Schon in den 30er Jahren des vorigen Jahrhunderts hatte der „Spatenforscher“ Otto Krasa im Bereich des Felsenbachs unterhalb der Morgenröthe gesucht - und gefunden. Seine Spuren nahmen die Bochumer Wissenschaftler in der vorigen Woche – wenige Wochen nach dem Saisonende der Grabung am Gerhardsseifen, anderthalb Kilometer weiterRichtung Gosenbach – wieder auf. Im Jahr 2000 waren bereits auf einer Baustelle an der Wartestraße, 300 Meter vom Untersuchungsgelände entfernt, mehrere keltische Verhüttungsstätten gefunden und in einer Notgrabung gesichert worden.

Nein, gegraben werde am Felsenbach noch längst nicht, schüttelt „Expeditionsleiter“ Manuel Zeiler den Kopf. Zunächst sondiere man das Gelände und halte die Messergebnisse fest. Die Materialien im Boden erzeugten verschiedene Widerstände, besonders Holzkohle oder Schlacke zeige die geomagnetische Sonde an. Die verschiedenen Widerstandsstärken ließen sich auf einem Computerbild als „Graustufen“ grafisch anzeigen. „So erhalten wir ein ziemlich exaktes Bild dessen, was sich unter der Erde befindet, ohne die schützende Erdschicht abtragen zu müssen.“ Denn dabei kann leicht wertvolles Fundmaterial und damit wichtige Information unwiederbringlich verloren gehen.
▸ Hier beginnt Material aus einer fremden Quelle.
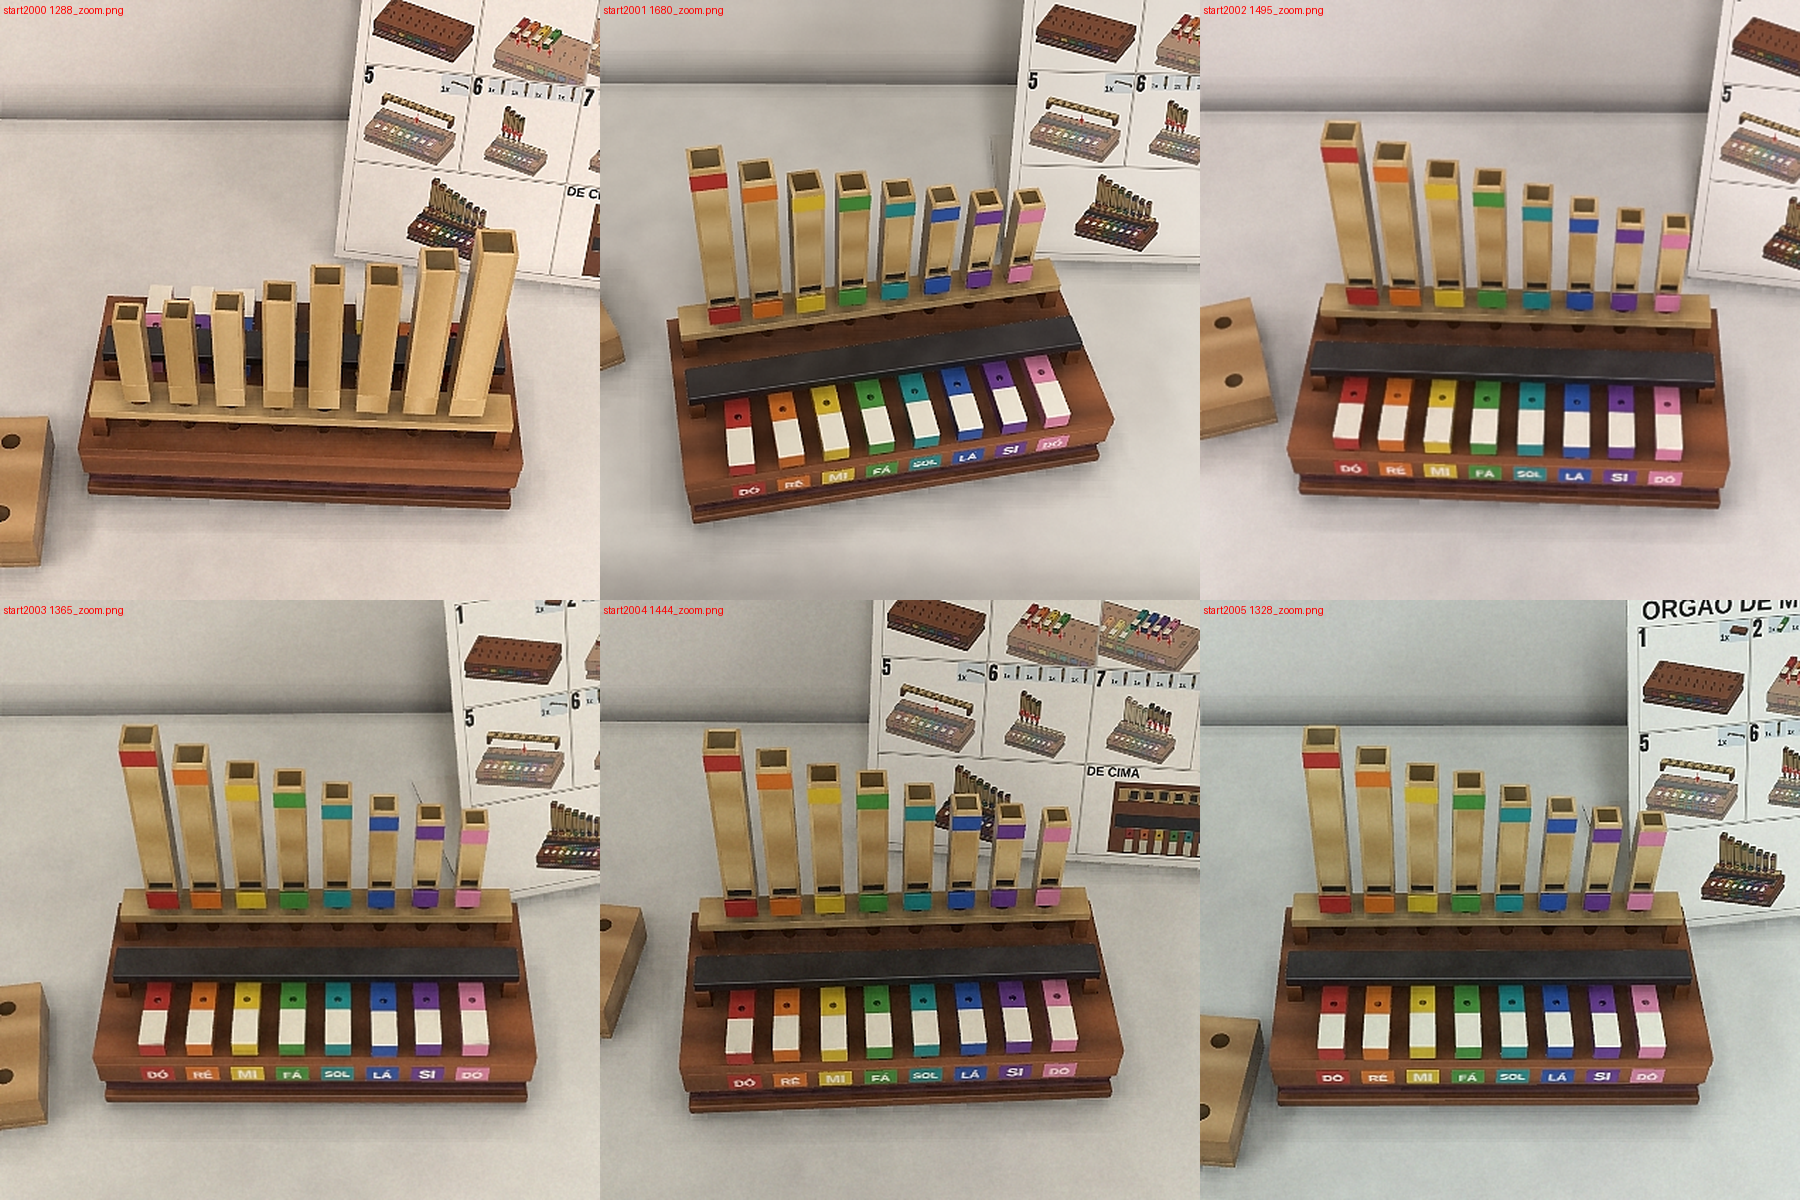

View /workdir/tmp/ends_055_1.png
Beate Sikorski ist derweil auf ihrem Weg wieder umgekehrt. Meterstreifen um Meterstreifen im abgesteckten Gelände geht sie auf diese Weise ab, um ein lückenloses Bild zu bekommen. „Die Messergebnisse lassen sich in der Mittagspause am Computer überprüfen“, erklärt die Studentin. Damit sei es noch im Gelände möglich zu entscheiden, ob Probebohrungen folgen sollen. „Die nehmen wir mit dem Handbohrer vor“, erläutert Zeiler. Das Profil, das die Wissenschaftler auf diese Weise punktuell aus dem Boden ziehen, gebe wichtige Hinweise auf das, was sich im Boden verberge. „Insbesondere Holzkohle ist wegen der Altersbestimmung wichtig.“

Wenn die Forscher Glück (und später eine Finanzierungsmöglichkeit) haben, werden sie einen guten Meter tiefer finden, was sie erhoffen: Schlackenhalde, Wohnpodium und vieles mehr. Bis dahin wird allerdings noch manches Wasser in den Felsenbach sickern.